LOSCIL, “Endless falls”

Album de la semaine | 26 décembre 2011

Si on vous dit musique “ambient”, vous pensez musique d’ascenseur, “new age”, musique de fond ou encore de relaxation ? Bon, il est peut-être temps de revoir quelques préjugés…

La musique ambient est plutôt une musique calme (et non soporifique) on est d’accord, ce qui a sans doute facilité toutes les assimilations hasardeuses avec les doux noms évoqués ci-dessus. Mais de même que le métal peut “agresser” de prime abord, que la techno est une musique de drogué et de fêtard pour le néophyte et le jazz une musique difficile, de même il importe de passer outre ses premières impressions pour laisser aux vestiaires ses a priori.

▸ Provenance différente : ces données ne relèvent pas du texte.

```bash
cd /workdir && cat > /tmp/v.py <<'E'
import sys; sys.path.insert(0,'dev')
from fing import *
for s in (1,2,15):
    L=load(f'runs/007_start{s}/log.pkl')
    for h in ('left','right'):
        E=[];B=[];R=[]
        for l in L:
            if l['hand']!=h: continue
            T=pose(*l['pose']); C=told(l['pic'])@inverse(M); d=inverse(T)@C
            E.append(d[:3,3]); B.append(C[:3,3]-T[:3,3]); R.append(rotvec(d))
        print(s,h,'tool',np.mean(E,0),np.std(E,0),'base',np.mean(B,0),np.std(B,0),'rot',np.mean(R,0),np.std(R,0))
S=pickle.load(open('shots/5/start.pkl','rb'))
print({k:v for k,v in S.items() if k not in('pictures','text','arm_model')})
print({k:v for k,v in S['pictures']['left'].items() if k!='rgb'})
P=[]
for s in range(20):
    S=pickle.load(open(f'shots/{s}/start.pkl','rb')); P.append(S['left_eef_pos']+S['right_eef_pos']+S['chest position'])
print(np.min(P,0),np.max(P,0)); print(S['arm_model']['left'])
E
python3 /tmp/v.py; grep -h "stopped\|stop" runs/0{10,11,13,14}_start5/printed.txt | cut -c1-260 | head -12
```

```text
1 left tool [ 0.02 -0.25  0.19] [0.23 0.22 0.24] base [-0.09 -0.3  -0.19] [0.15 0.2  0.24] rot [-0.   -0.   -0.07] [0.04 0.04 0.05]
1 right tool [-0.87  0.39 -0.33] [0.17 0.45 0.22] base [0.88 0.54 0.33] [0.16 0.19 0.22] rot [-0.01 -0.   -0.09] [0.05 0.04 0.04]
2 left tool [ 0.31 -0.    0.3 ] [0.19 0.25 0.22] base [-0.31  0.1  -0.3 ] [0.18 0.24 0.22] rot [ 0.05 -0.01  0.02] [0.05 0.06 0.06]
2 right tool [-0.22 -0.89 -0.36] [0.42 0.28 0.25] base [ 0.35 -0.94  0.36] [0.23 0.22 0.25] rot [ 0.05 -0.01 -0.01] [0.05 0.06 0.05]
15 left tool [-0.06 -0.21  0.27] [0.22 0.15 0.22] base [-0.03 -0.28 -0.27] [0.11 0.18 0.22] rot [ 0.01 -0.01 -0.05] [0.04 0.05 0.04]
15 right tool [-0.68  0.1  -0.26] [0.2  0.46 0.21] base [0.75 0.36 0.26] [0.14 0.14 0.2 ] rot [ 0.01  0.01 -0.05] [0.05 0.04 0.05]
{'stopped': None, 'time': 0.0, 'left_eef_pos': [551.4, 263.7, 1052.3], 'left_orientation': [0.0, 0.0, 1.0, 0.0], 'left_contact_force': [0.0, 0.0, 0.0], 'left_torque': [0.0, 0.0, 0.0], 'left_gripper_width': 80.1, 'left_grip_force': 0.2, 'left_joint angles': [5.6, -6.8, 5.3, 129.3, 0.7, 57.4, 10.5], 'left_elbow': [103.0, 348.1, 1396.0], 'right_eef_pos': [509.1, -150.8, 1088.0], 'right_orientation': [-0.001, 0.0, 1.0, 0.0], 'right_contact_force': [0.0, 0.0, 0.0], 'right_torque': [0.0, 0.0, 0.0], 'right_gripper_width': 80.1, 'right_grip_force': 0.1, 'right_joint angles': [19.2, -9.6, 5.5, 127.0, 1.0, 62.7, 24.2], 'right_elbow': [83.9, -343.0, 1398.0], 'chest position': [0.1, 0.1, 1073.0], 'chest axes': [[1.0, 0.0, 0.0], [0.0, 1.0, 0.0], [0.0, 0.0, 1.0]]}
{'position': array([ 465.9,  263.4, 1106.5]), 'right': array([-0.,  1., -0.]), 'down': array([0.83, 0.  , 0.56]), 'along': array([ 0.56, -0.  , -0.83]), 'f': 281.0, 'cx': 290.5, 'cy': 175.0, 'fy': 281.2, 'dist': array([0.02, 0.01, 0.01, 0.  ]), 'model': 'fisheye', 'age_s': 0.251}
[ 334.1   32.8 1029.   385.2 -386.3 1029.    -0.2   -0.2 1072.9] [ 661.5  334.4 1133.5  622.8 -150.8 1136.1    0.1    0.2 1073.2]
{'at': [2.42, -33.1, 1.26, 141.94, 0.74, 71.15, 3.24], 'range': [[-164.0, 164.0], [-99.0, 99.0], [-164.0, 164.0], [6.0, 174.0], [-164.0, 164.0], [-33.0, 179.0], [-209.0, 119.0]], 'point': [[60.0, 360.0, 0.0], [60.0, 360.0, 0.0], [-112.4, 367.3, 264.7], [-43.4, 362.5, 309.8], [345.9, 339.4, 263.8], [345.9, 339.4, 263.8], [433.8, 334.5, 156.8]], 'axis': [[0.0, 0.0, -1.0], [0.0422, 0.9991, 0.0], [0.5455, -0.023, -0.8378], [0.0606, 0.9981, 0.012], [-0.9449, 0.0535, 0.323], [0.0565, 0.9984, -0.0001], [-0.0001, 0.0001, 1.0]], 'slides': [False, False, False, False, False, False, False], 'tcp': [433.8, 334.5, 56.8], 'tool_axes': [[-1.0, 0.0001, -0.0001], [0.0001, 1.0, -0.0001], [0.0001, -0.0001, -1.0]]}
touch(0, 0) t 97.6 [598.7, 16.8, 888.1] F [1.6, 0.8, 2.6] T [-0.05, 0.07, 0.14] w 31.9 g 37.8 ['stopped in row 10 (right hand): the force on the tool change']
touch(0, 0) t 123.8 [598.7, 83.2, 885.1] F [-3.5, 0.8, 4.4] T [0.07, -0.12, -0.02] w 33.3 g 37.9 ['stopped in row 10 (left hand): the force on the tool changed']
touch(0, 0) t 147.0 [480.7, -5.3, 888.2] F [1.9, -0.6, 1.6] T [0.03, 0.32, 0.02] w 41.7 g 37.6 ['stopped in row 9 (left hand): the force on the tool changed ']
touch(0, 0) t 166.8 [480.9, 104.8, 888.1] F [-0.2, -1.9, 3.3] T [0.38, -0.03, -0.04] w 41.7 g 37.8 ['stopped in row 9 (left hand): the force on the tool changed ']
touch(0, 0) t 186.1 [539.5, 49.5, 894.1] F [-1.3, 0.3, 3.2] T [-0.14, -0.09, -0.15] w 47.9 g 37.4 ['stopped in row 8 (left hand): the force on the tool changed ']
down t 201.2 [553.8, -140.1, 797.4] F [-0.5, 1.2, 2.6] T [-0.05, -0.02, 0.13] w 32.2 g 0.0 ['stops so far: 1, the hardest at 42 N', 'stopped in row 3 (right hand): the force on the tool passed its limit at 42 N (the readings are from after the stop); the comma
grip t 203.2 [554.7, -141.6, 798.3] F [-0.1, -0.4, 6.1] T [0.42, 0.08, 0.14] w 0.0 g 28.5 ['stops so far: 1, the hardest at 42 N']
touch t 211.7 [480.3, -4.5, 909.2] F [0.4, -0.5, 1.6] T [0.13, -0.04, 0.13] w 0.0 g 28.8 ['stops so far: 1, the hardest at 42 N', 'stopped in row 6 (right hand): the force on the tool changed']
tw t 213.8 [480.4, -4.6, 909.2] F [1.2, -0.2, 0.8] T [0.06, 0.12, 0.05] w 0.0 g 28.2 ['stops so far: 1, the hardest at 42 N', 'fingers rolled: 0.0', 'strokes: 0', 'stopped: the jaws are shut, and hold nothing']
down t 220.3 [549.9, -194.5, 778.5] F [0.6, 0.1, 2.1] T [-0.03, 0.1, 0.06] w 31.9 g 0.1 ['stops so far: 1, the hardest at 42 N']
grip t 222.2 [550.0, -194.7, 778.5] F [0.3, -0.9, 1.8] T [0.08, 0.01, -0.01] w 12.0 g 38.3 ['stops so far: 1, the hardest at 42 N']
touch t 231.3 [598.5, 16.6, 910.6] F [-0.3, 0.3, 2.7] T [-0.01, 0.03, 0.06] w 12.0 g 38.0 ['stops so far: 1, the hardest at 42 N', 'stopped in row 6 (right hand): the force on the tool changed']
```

Avant tout l’ambient est une musique qui demande à l’auditeur un effort d’immersion et d’attention aux détails; tout le contraire donc de la musique d’ascenseur qui elle, est faite pour ne pas être entendue. C’est pourquoi il est souvent recommandé de l’écouter au casque pour en saisir toutes les subtilités, changements progressifs d’ambiance, de climat et d’atmosphère.

LOSCIL illustre à merveille ce qui fait les qualités d’un bon disque du genre : stimuler l’imagination et raconter une histoire sans paroles. Comme dans un bon film, on retrouve la mise en place de l’intrigue et du décor (les sons), l’évolution progressive de ceux-ci (des couches et trouvailles sonores qui apparaissent progressivement pour laisser la place à d’autres) et une résolution (bon là on dira le silence). D’ailleurs l’ambient n’est jamais très loin de la musique de film et nombreux sont les compositeurs qui passent de l’un à l’autre - par exemple le récent MURCOF, B.O. du film La sangre illuminada- et du statut de musicien à celui de sound designer (celui qui est chargé sur les grosses productions de cinéma du traitement du son dans le sens esthétique et artistique du film).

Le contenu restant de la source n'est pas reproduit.